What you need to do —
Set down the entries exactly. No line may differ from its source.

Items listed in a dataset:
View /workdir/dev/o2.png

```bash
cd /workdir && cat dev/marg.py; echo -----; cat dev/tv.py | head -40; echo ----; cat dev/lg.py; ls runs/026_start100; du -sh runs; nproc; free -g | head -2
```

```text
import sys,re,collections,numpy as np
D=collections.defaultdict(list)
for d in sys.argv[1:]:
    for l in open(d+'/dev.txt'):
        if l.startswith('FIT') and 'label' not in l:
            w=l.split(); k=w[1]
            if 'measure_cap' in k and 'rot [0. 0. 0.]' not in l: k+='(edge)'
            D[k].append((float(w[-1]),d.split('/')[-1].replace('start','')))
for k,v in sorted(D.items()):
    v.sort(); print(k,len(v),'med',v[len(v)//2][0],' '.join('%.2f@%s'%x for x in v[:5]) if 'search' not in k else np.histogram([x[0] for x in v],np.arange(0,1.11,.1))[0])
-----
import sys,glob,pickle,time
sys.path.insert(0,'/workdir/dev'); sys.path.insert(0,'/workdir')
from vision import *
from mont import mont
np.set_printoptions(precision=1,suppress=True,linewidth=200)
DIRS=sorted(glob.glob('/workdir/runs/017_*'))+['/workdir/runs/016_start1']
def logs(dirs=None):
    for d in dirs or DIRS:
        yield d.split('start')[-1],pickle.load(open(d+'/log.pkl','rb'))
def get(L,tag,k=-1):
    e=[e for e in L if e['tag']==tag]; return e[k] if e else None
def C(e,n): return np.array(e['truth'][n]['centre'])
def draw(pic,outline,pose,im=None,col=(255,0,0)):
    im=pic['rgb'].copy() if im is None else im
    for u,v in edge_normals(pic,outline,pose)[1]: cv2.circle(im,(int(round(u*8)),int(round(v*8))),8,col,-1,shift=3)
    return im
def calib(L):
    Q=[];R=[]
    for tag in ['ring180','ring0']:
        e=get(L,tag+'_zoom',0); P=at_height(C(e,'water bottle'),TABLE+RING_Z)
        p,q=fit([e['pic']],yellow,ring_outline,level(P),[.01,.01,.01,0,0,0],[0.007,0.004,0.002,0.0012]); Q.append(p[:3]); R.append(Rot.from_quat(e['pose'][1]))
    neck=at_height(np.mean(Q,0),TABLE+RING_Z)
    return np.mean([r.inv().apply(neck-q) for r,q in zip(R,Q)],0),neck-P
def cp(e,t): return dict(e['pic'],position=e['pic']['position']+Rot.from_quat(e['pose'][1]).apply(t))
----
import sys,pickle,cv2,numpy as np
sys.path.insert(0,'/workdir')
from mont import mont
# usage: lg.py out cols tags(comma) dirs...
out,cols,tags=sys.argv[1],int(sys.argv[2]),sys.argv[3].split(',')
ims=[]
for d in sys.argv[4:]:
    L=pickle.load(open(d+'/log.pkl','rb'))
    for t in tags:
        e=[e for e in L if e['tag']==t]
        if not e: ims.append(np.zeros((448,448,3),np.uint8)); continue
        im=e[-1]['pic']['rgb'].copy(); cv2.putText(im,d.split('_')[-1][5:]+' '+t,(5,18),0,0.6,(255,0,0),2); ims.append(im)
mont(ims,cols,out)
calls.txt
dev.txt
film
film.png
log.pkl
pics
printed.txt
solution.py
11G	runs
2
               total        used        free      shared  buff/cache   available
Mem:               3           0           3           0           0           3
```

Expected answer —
View /workdir/dev/o2.png

```bash
cd /workdir && cat dev/marg.py; echo -----; cat dev/tv.py | head -40; echo ----; cat dev/lg.py; ls runs/026_start100; du -sh runs; nproc; free -g | head -2
```

```text
import sys,re,collections,numpy as np
D=collections.defaultdict(list)
for d in sys.argv[1:]:
    for l in open(d+'/dev.txt'):
        if l.startswith('FIT') and 'label' not in l:
            w=l.split(); k=w[1]
            if 'measure_cap' in k and 'rot [0. 0. 0.]' not in l: k+='(edge)'
            D[k].append((float(w[-1]),d.split('/')[-1].replace('start','')))
for k,v in sorted(D.items()):
    v.sort(); print(k,len(v),'med',v[len(v)//2][0],' '.join('%.2f@%s'%x for x in v[:5]) if 'search' not in k else np.histogram([x[0] for x in v],np.arange(0,1.11,.1))[0])
-----
import sys,glob,pickle,time
sys.path.insert(0,'/workdir/dev'); sys.path.insert(0,'/workdir')
from vision import *
from mont import mont
np.set_printoptions(precision=1,suppress=True,linewidth=200)
DIRS=sorted(glob.glob('/workdir/runs/017_*'))+['/workdir/runs/016_start1']
def logs(dirs=None):
    for d in dirs or DIRS:
        yield d.split('start')[-1],pickle.load(open(d+'/log.pkl','rb'))
def get(L,tag,k=-1):
    e=[e for e in L if e['tag']==tag]; return e[k] if e else None
def C(e,n): return np.array(e['truth'][n]['centre'])
def draw(pic,outline,pose,im=None,col=(255,0,0)):
    im=pic['rgb'].copy() if im is None else im
    for u,v in edge_normals(pic,outline,pose)[1]: cv2.circle(im,(int(round(u*8)),int(round(v*8))),8,col,-1,shift=3)
    return im
def calib(L):
    Q=[];R=[]
    for tag in ['ring180','ring0']:
        e=get(L,tag+'_zoom',0); P=at_height(C(e,'water bottle'),TABLE+RING_Z)
        p,q=fit([e['pic']],yellow,ring_outline,level(P),[.01,.01,.01,0,0,0],[0.007,0.004,0.002,0.0012]); Q.append(p[:3]); R.append(Rot.from_quat(e['pose'][1]))
    neck=at_height(np.mean(Q,0),TABLE+RING_Z)
    return np.mean([r.inv().apply(neck-q) for r,q in zip(R,Q)],0),neck-P
def cp(e,t): return dict(e['pic'],position=e['pic']['position']+Rot.from_quat(e['pose'][1]).apply(t))
----
import sys,pickle,cv2,numpy as np
sys.path.insert(0,'/workdir')
from mont import mont
# usage: lg.py out cols tags(comma) dirs...
out,cols,tags=sys.argv[1],int(sys.argv[2]),sys.argv[3].split(',')
ims=[]
for d in sys.argv[4:]:
    L=pickle.load(open(d+'/log.pkl','rb'))
    for t in tags:
        e=[e for e in L if e['tag']==t]
        if not e: ims.append(np.zeros((448,448,3),np.uint8)); continue
        im=e[-1]['pic']['rgb'].copy(); cv2.putText(im,d.split('_')[-1][5:]+' '+t,(5,18),0,0.6,(255,0,0),2); ims.append(im)
mont(ims,cols,out)
calls.txt
dev.txt
film
film.png
log.pkl
pics
printed.txt
solution.py
11G	runs
2
               total        used        free      shared  buff/cache   available
Mem:               3           0           3           0           0           3
```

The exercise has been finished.